Сохраняя учебный и просветительский характер музея, В. А. Прохоров стал издавать журнал «Христианские древности и археология». На издание посыпалась резко отрицательная критика. В журнале «Северная Пчела» от 1862 года говорилось, что «толкование Прохорова прямо гласит в пользу известного раскольнического об этом толка (…) раскольническая чушь (…) сточная яма всяких умственных вонючих нечистот нетовщины, федосеевщины и прочее». В популярном тогда «Русском вестнике» его обвинили в сознательном возвеличивании и пропаганде особенно почитаемых раскольниками эстетических форм культуры. [243] Развернулась широкая компания по его дискредитации как ученого. Даже М. П. Погодин, «совершенно отступился от всего», – писал В. В. Стасов, и впоследствии, публично оправдывался, признав журнал «двуперстным». Никто не выступил в защиту автора, журнал не получил в свое время должного распространения и навсегда остался в черном теле, с прискорбием вспоминал В. В. Стасов. Об авторе даже ходили слухи, что он тайно служит в старообрядческих молельнях. Обвинение коснулось и его внешнего вида, указывая на то, что он носит бороду по-старинному образцу. Апогеем преследования можно считать случай произошедший в Старой Руссе. По личному распоряжению губернатора, графа Чапского, В. А. Прохоров как поклонник старины, был арестован и после допроса несколько суток содержался под арестом. Все это укрепило позицию автора, начавшего в 70-е годы издавать новый журнал «Русские древности», вызывая хороший резонанс в научных кругах. Этот труд не утратил своей научной актуальности и в наши дни.
Со времени вступление Великого Князя Владимира Александровича в звание президента Академии Художеств, В. А. Прохоров получил назначение на чтение первого в России систематического курса лекций по древнерусскому искусству. В результате этого назначения, в постановлениях Совета Императорской Академии Художеств, впервые подверглась критике реформа Петра Первого, приведшая к слепой «подражательности» чужой европейской культуре. Простой народ «упорно сидел на преданиях», следствием чего стало враждебное отношение к сословиям. В частности, в постановлениях говорилось: «мы дожили до такого времени, когда русские ученые дружно принялись изучать и разрабатывать отечественные древности, долгое время бывшие заброшенными (…) Было время, когда с голоса иноземцев старинный русский народ считался неспособным к искусству; в нем не признавали никакого стремления к изяществу; не хотели верить, чтобы у него была хоть капля эстетического вкуса. Он едва ли мог просуществовать в нравственном одеревенении не только тысячу, но и сотню лет (…) и вообще произвести из самого себя такой строй, в основе которого лежит именно чувство изящного, желания порядка, согласия, гармонии, красоты (…) он едва ли мог бы создать государство». [244] Этот декларативный с виду текст имел глубокое мировоззренческое значение, что стало итогом мужественной научной позиции В. А. Прохорова, столь много претерпевшего. Изучения русского искусства обрело новую методологическую направленность.

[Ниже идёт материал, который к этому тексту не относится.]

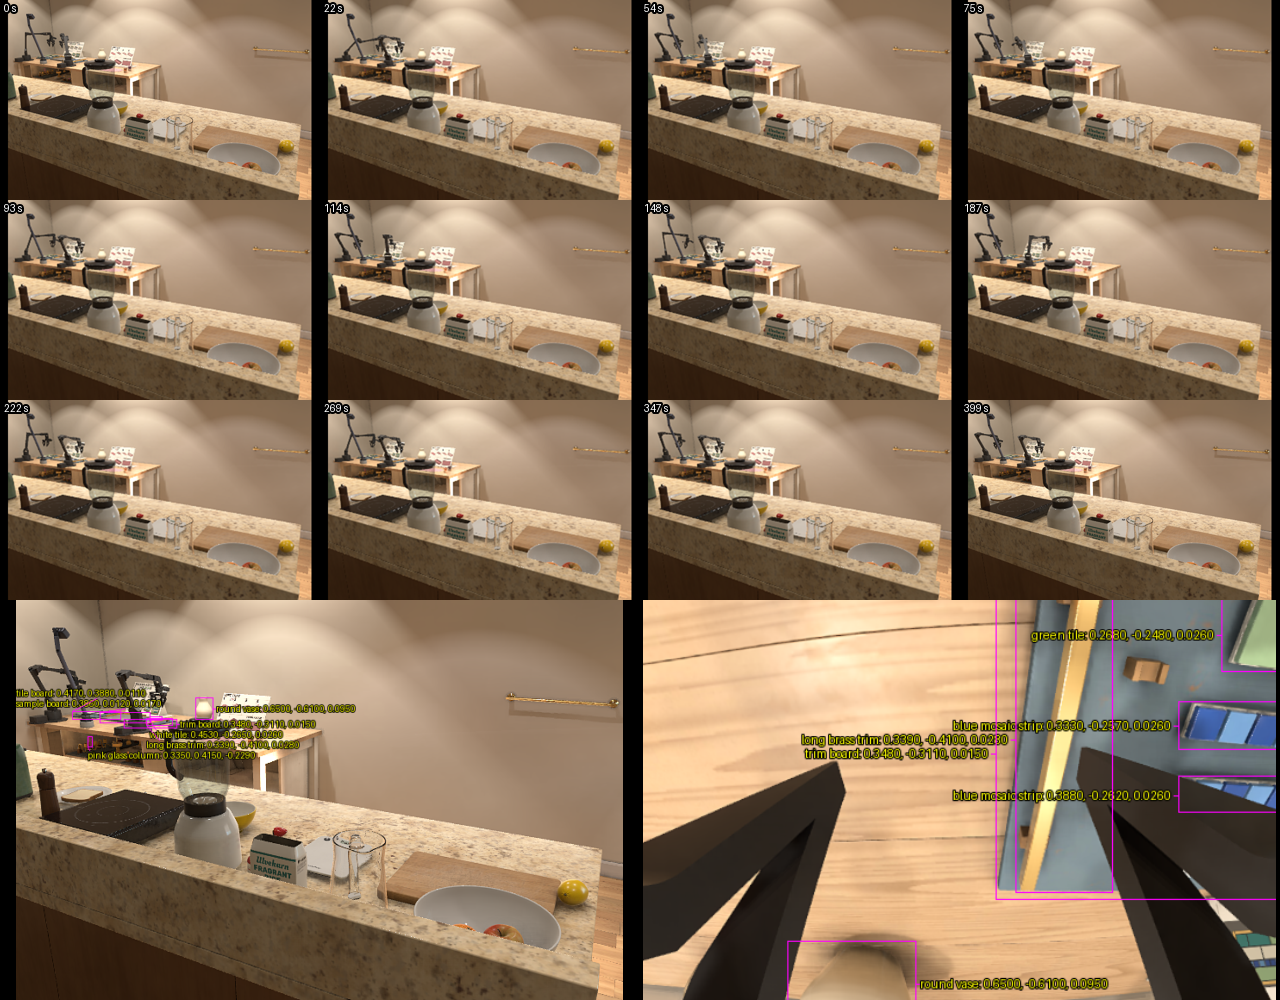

«Русская метафизика» как национальная мифология
Одной из центральных проблем самосохранения современного человечества, живущего в ситуации культурной динамики глобализации [245] , является поиск национальной идентичности. Кризис самоопределения, наблюдаемый в постсоветской России, связан со сложностями, которые возникают у соотечественников при ориентировании в глобальной культуре. Деловая элита, пользующаяся еще советским политическим дискурсом, с трудом вписывается в сценарии коммуникации давосской культуры. Отечественная интеллигенция тяжело включается в работу рынков культурного капитала, релевантных для клубной культуры интеллектуалов [246] . В обоих случаях присутствует стремление представителей корпоративной культуры приобщиться моделям поведения, которые необходимы для осуществления профессиональной деятельности. Однако это желание соответствовать общемировым стандартам сталкивается с особенностями менталитета, не позволяющими в полной мере использовать механизмы team building. Те элементы глобальной культуры, которые носят более массовый характер, перерабатываются на отечественной культурной почве, приобретая национальные характеристики.
Таким образом, имеет место проблематичность включения отечественной картины мира в контекст формирующейся глобальной культуры, обещающей сохранение человечества. Пожалуй, можно говорить о склонности к национально ориентированному сопротивлению цивилизационному процессу. Неприятие глобальной системы во многом продиктовано культурной «гносеологической жаждой» [247] , претендующей на исключительность в масштабах общемировой истории.